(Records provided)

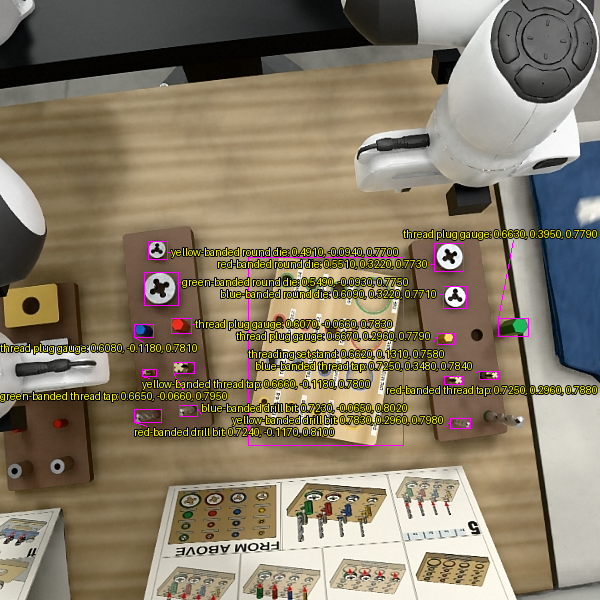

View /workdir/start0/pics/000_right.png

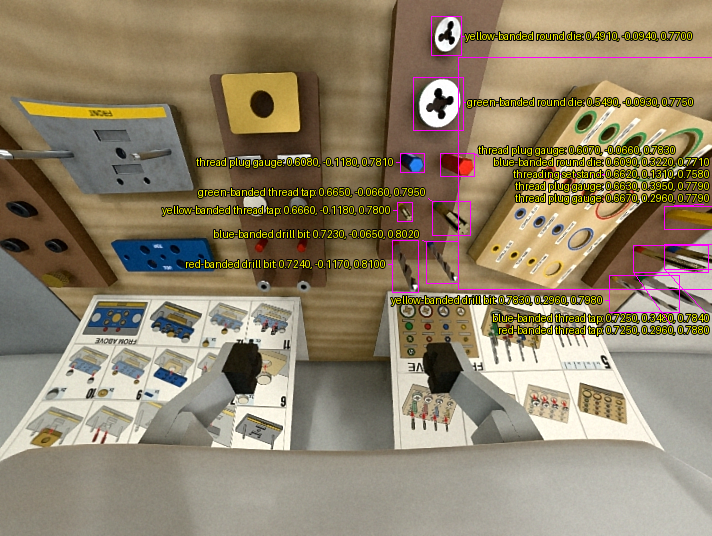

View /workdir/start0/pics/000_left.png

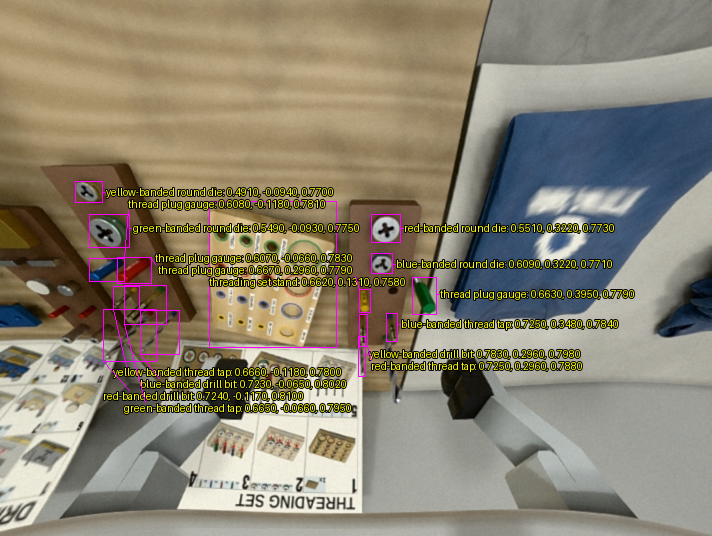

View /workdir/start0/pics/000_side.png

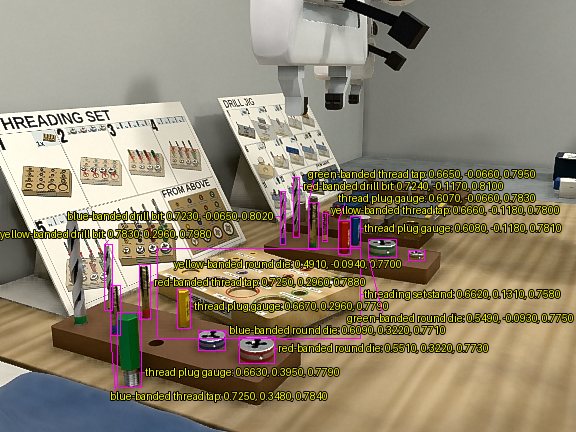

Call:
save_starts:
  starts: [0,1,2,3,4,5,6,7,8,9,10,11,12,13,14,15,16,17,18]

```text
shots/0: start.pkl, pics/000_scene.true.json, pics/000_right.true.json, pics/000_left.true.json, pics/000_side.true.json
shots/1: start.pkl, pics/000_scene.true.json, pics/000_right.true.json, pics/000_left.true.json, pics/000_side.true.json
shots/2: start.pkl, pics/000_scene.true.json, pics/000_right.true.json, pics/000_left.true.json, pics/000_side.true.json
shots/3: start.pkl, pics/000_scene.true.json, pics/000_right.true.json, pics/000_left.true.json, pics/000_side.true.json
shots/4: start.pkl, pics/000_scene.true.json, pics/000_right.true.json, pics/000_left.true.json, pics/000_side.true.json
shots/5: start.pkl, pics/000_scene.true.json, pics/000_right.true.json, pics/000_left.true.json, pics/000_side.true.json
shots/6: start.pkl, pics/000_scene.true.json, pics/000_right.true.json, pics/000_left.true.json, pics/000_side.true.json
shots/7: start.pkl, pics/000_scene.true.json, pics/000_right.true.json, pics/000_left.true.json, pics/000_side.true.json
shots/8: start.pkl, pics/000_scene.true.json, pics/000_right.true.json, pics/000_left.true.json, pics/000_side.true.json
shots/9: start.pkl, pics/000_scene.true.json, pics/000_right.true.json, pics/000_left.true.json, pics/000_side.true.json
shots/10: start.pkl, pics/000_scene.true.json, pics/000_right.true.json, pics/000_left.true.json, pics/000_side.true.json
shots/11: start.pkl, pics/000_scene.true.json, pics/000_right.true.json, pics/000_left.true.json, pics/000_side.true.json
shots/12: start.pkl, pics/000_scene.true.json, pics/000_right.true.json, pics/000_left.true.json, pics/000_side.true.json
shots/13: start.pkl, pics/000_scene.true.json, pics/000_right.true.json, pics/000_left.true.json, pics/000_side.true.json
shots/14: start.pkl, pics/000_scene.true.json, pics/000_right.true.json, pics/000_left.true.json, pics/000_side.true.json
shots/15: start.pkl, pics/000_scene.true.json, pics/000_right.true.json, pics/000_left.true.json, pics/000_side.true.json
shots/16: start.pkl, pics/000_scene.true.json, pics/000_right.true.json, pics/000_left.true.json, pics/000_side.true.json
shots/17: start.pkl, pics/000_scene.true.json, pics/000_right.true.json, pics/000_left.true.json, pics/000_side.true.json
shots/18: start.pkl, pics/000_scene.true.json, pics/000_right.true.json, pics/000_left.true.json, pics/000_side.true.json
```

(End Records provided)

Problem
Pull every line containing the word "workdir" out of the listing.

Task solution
View /workdir/start0/pics/000_right.png
View /workdir/start0/pics/000_left.png
View /workdir/start0/pics/000_side.png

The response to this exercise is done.